科学はどうやって「論文」になったのか — 学術誌360年と知の重心の移動

2023年、世界で発表された科学技術論文は約327万本にのぼる。1665年にこの「論文」という形式が生まれたとき、それは数人の学者が回し読みする小さな冊子にすぎなかった。新しく公開した国別科学技術論文数の推移では、1996年に9位だった中国が2017年に米国を逆転し、2023年には世界の3割近くを1か国で生み出すまでになった様子が見える。本稿では、科学が論文という単位で数えられるようになった360年の歴史と、その数字が示す「知の重心」の移動を読み解く。
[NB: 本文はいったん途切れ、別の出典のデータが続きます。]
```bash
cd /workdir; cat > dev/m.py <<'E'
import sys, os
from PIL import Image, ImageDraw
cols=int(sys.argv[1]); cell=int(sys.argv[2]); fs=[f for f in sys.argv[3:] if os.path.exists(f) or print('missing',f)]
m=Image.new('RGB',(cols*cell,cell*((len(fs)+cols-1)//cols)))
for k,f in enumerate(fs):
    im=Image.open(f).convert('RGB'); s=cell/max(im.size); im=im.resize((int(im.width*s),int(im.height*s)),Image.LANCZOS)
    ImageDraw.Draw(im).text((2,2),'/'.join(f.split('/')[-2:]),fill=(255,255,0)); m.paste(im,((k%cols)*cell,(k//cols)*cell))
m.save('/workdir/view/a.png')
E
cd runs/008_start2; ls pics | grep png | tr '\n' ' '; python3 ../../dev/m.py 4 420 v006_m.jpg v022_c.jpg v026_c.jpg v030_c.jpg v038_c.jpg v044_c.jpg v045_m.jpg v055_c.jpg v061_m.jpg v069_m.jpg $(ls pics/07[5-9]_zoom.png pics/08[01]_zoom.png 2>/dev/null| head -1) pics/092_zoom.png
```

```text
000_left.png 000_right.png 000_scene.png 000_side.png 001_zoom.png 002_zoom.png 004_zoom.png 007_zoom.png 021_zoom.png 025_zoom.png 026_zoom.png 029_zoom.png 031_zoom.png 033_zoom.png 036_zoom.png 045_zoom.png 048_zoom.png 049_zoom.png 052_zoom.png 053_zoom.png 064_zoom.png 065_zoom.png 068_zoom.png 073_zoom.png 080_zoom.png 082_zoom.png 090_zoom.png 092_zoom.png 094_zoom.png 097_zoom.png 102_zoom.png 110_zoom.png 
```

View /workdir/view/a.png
世界地図の上を紙のページが渡り鳥の群れのように西から東へ飛んでいく様子を描いた水彩とインクのイラスト

1665年、パリとロンドンで生まれた形式

最初の学術誌は1665年1月5日にパリで創刊された「ジュルナル・デ・サヴァン」である。文筆家ドニ・ド・サロが編んだこの週刊誌は、新刊書の紹介とともに実験や観察の報告を載せた。わずか2か月後の同年3月、ロンドンでは王立協会の事務局長ヘンリー・オルデンバーグが「フィロソフィカル・トランザクションズ」を創刊する。こちらは現在も刊行が続く、世界最古の科学専門誌だ。それまで研究成果は分厚い書物か私信で伝えられていた。雑誌という形式は、発見を小さく速い単位で公表し、誰が最初に何を見つけたかを日付つきで登録する仕組みを科学に持ち込んだ。以後の科学は、この「論文」を積み木として組み上がっていく。

数える科学 — 1964年のもう一つの発明

論文を国別に「数える」営みは、形式の誕生からずっと遅れて始まった。1955年に情報科学者ユージン・ガーフィールドが引用索引の構想を発表し、1964年に613誌・約140万件の引用を収めた「サイエンス・サイテーション・インデックス」を刊行すると、論文と引用は初めて集計可能なデータになった。どの国がどれだけ論文を出しているかという統計は、この索引化の延長線上にある。本ランキングの原典である米国科学財団の統計も、収録誌データベースに基づいて物理学から臨床医学までの論文を数え、複数国の共著は所属国に按分している。研究開発への投入を測る国別研究開発費(GDP比)の推移と対になる、産出側の物差しである。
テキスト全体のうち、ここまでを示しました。